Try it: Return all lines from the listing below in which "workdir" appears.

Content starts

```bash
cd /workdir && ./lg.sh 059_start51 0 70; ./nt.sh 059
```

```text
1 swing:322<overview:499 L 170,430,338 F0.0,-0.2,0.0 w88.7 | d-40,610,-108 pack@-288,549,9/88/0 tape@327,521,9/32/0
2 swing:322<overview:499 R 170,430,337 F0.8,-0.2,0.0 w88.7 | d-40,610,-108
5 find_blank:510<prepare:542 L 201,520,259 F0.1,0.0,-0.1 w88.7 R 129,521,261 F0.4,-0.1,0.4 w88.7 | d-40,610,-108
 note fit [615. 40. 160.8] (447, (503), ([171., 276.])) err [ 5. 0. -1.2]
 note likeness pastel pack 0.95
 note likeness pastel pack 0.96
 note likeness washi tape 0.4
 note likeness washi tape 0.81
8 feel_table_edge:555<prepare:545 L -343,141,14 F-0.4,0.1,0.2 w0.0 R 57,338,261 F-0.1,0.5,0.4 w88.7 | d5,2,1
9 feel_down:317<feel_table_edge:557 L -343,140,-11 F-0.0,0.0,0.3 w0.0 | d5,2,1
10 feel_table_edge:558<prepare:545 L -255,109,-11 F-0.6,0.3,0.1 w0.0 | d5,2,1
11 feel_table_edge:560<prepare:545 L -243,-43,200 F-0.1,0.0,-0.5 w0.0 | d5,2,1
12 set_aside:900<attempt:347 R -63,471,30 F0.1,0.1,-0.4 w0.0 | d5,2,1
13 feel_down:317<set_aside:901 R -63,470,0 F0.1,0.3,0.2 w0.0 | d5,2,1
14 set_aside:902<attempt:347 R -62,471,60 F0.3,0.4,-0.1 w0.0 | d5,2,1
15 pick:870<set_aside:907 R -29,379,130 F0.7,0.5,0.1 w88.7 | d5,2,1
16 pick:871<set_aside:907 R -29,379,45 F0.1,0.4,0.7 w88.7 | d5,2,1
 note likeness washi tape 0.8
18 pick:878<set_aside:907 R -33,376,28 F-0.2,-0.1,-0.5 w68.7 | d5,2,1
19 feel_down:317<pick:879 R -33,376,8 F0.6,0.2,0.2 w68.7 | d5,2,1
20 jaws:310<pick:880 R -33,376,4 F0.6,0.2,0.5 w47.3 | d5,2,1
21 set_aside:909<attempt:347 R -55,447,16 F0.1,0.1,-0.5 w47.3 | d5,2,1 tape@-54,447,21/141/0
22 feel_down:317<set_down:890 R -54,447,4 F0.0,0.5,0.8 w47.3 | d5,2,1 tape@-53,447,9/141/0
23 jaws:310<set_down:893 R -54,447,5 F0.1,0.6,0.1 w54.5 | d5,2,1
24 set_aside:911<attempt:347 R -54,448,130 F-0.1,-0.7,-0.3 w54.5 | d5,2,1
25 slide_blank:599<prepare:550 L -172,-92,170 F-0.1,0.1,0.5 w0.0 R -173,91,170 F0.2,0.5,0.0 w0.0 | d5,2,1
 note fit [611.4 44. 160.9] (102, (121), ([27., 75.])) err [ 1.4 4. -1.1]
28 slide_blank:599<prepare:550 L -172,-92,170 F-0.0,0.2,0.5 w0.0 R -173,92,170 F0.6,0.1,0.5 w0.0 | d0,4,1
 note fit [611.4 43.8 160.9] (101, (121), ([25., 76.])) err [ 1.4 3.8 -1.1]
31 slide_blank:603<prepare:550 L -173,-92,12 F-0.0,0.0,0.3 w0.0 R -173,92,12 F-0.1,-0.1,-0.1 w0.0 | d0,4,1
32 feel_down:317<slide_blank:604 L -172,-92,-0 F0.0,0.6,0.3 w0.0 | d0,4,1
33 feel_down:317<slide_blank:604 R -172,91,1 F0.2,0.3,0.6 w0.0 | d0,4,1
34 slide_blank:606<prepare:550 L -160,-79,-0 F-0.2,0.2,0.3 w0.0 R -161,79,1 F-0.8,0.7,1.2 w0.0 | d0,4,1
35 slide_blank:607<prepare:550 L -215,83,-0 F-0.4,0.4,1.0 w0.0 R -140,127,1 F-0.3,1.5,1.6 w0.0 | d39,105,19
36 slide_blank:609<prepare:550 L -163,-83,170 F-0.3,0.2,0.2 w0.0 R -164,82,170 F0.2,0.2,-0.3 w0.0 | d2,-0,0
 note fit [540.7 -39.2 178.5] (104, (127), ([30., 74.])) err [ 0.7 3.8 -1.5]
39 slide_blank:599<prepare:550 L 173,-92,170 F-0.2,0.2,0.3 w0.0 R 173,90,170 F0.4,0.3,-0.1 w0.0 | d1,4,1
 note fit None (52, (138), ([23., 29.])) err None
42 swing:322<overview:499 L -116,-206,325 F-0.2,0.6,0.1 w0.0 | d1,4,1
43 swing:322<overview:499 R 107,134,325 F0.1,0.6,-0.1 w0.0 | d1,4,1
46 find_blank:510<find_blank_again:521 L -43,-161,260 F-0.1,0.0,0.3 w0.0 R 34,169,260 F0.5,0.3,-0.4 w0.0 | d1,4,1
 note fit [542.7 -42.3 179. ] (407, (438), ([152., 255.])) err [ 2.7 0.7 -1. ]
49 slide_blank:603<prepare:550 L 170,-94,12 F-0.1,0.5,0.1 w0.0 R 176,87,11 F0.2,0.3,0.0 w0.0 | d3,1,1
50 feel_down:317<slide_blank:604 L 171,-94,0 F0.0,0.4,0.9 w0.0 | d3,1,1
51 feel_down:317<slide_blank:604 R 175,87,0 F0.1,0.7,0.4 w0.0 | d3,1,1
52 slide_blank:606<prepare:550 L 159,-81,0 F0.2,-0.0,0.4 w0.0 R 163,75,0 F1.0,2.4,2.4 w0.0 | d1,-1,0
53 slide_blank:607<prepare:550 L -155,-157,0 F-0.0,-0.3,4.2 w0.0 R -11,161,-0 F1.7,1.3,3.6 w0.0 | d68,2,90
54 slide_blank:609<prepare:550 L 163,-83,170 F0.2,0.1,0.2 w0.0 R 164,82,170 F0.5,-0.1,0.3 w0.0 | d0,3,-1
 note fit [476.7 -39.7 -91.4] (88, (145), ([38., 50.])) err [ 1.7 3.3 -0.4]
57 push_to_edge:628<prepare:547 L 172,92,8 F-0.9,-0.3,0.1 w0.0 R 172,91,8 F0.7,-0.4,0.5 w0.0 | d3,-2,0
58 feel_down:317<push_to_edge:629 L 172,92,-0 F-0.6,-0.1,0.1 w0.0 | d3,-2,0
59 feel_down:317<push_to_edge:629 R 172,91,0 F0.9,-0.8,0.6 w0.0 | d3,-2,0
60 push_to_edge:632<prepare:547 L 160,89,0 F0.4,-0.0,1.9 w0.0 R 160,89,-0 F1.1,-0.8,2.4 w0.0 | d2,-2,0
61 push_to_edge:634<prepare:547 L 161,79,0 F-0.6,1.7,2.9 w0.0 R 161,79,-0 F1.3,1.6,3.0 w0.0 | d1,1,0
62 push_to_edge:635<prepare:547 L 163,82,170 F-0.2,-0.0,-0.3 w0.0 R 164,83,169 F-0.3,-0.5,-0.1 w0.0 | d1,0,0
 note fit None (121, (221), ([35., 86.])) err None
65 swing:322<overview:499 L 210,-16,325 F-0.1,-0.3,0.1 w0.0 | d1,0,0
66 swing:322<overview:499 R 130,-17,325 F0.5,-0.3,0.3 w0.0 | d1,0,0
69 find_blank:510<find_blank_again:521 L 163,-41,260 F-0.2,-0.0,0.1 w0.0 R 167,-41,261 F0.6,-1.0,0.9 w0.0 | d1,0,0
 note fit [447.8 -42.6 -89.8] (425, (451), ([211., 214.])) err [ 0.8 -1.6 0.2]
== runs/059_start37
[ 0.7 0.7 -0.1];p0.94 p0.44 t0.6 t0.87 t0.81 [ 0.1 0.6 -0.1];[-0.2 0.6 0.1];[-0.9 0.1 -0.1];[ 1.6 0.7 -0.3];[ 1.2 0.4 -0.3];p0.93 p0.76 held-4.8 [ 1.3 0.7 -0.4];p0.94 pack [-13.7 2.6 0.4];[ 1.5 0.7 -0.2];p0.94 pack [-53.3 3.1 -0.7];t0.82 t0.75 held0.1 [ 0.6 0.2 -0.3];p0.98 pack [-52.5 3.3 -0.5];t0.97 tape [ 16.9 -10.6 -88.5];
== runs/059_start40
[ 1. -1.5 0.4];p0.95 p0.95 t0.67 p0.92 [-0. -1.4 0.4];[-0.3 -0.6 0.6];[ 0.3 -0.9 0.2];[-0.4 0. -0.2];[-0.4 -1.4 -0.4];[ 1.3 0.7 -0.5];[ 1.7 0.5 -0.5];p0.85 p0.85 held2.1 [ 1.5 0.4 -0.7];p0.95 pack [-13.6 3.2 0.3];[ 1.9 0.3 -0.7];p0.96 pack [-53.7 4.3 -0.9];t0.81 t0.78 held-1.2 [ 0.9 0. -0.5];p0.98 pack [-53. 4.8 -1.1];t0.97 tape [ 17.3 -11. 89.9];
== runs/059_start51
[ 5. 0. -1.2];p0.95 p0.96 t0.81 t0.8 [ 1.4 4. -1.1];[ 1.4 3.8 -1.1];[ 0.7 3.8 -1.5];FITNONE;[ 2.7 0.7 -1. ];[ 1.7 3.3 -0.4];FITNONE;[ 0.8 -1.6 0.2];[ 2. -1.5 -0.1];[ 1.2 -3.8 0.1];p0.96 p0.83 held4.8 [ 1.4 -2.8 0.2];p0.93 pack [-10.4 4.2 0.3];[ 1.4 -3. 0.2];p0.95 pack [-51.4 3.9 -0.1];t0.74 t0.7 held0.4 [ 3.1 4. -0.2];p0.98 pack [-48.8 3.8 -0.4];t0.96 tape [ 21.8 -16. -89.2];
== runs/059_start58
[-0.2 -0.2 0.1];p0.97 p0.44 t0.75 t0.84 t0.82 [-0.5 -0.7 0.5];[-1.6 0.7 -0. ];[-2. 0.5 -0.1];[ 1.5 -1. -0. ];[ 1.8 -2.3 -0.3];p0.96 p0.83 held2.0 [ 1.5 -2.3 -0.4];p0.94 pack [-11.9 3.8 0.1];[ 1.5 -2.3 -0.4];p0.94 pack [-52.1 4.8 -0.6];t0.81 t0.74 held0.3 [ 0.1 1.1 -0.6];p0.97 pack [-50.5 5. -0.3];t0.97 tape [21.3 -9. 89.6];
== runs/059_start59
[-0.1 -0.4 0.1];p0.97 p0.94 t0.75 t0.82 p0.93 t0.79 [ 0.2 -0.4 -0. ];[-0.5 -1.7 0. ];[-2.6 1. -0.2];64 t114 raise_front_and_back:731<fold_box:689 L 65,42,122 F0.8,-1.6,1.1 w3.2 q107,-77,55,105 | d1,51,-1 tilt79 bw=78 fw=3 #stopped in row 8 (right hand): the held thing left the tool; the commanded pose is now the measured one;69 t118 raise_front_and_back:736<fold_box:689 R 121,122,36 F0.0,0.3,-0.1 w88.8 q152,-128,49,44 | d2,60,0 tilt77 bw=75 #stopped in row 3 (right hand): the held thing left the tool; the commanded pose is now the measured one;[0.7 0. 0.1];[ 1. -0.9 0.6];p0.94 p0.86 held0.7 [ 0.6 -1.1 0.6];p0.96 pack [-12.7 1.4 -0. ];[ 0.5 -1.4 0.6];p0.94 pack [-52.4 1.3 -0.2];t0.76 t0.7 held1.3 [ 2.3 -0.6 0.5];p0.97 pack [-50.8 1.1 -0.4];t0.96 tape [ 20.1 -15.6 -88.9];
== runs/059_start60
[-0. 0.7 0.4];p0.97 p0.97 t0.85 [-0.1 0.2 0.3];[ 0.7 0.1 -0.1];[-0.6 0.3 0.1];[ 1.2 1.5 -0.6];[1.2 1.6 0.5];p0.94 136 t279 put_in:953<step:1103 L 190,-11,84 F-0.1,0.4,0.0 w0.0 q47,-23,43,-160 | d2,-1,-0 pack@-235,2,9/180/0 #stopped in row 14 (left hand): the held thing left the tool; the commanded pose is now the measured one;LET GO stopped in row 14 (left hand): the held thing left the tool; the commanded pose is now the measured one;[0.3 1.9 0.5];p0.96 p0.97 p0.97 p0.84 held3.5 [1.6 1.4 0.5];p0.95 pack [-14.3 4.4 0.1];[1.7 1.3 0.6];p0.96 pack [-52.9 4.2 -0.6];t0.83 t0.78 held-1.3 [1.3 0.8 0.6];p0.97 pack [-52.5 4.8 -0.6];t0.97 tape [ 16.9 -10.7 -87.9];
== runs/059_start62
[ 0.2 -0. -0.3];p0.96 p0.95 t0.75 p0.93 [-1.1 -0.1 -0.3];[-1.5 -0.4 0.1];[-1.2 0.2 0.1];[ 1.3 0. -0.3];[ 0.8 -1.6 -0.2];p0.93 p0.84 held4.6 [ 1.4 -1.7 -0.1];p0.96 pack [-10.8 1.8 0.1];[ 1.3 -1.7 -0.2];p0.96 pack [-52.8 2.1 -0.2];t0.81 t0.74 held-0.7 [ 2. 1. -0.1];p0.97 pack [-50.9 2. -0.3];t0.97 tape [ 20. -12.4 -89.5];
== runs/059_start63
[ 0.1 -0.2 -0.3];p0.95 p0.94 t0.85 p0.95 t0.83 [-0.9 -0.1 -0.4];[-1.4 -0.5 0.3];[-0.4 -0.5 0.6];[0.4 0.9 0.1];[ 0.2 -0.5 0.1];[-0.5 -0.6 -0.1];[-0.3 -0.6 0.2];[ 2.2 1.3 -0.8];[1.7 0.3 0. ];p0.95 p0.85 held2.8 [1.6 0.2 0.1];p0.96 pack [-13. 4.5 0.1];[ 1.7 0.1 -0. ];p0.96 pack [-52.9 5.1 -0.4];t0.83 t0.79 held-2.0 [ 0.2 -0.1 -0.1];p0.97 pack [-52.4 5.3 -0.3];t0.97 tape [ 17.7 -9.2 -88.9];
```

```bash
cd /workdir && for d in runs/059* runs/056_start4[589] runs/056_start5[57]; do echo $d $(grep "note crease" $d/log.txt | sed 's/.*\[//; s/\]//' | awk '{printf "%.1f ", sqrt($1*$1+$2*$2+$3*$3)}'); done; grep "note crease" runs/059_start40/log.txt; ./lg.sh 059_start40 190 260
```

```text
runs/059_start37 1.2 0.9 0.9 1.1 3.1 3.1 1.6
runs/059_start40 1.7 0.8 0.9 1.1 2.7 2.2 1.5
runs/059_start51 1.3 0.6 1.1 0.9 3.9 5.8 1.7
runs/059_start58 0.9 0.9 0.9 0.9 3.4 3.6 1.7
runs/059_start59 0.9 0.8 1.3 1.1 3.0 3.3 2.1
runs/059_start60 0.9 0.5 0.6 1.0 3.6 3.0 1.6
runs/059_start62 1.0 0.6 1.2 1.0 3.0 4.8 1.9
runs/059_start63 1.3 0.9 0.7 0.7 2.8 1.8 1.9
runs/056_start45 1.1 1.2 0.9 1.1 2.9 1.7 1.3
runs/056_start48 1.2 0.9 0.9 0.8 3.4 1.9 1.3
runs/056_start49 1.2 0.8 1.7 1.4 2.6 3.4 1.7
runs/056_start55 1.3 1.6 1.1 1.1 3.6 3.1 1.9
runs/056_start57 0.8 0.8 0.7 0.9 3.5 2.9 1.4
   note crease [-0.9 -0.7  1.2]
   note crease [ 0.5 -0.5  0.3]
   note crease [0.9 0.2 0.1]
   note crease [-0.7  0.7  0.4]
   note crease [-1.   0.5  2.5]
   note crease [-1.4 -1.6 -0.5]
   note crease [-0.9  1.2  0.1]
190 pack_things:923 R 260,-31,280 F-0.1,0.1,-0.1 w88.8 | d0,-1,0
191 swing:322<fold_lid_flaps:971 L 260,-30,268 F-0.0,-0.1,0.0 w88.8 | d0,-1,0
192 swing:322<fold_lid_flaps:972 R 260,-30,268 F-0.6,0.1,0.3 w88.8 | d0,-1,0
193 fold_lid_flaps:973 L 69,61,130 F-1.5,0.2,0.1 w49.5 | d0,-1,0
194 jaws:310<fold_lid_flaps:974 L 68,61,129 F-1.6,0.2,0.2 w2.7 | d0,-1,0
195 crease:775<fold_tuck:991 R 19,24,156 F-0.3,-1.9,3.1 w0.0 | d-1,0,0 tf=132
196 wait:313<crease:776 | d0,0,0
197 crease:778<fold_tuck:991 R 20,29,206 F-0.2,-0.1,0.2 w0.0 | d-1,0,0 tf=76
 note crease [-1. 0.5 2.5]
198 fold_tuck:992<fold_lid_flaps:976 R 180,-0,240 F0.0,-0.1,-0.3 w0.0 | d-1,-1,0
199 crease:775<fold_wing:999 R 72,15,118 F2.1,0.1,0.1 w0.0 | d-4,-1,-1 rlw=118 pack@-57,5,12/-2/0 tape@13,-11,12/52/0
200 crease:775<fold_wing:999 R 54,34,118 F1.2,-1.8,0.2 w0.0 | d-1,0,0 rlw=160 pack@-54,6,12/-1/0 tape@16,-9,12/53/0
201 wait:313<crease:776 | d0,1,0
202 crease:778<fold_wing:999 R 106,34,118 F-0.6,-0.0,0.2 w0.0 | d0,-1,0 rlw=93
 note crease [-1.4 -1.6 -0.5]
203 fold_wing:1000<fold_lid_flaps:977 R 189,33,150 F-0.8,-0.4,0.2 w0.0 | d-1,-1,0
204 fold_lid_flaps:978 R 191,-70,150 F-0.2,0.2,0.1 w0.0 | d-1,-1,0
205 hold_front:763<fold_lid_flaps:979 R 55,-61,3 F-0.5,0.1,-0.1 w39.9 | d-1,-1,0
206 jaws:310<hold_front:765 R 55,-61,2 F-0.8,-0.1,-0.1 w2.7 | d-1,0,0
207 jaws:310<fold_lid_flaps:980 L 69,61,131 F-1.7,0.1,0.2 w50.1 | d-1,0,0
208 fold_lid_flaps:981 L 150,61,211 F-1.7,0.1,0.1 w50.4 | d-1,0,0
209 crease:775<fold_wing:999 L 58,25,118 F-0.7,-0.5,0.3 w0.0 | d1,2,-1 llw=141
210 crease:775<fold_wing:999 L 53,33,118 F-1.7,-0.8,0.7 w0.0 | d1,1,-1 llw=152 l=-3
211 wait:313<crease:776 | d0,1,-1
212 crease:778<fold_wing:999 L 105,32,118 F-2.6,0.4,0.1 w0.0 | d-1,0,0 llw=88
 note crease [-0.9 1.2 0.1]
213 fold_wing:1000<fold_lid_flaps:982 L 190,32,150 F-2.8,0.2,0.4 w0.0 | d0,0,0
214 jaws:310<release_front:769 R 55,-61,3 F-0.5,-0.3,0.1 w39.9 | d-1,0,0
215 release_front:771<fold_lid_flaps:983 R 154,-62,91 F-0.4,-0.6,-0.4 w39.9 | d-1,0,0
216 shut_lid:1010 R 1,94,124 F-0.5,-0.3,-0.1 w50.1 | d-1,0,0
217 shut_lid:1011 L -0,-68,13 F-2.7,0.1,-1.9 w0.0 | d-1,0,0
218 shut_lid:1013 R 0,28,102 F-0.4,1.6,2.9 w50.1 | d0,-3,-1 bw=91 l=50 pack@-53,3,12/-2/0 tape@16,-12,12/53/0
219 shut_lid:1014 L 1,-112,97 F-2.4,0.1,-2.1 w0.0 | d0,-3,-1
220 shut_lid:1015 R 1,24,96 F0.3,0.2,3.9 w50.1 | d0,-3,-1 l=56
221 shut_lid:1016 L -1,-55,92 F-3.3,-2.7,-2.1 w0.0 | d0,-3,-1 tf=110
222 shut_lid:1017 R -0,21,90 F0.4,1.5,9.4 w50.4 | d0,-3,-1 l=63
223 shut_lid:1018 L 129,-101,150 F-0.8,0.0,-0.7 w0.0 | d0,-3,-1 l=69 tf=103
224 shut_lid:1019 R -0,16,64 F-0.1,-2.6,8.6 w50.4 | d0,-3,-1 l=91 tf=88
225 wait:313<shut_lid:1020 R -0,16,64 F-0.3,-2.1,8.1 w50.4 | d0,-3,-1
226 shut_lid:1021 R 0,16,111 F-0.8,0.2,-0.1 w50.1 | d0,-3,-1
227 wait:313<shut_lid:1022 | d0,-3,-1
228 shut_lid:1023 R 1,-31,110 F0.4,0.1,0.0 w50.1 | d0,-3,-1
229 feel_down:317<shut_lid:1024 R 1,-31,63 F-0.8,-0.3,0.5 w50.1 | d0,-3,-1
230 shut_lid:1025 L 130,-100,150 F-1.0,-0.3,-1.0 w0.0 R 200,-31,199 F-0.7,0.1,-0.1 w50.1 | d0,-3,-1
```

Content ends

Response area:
cd /workdir && ./lg.sh 059_start51 0 70; ./nt.sh 059
cd /workdir && for d in runs/059* runs/056_start4[589] runs/056_start5[57]; do echo $d $(grep "note crease" $d/log.txt | sed 's/.*\[//; s/\]//' | awk '{printf "%.1f ", sqrt($1*$1+$2*$2+$3*$3)}'); done; grep "note crease" runs/059_start40/log.txt; ./lg.sh 059_start40 190 260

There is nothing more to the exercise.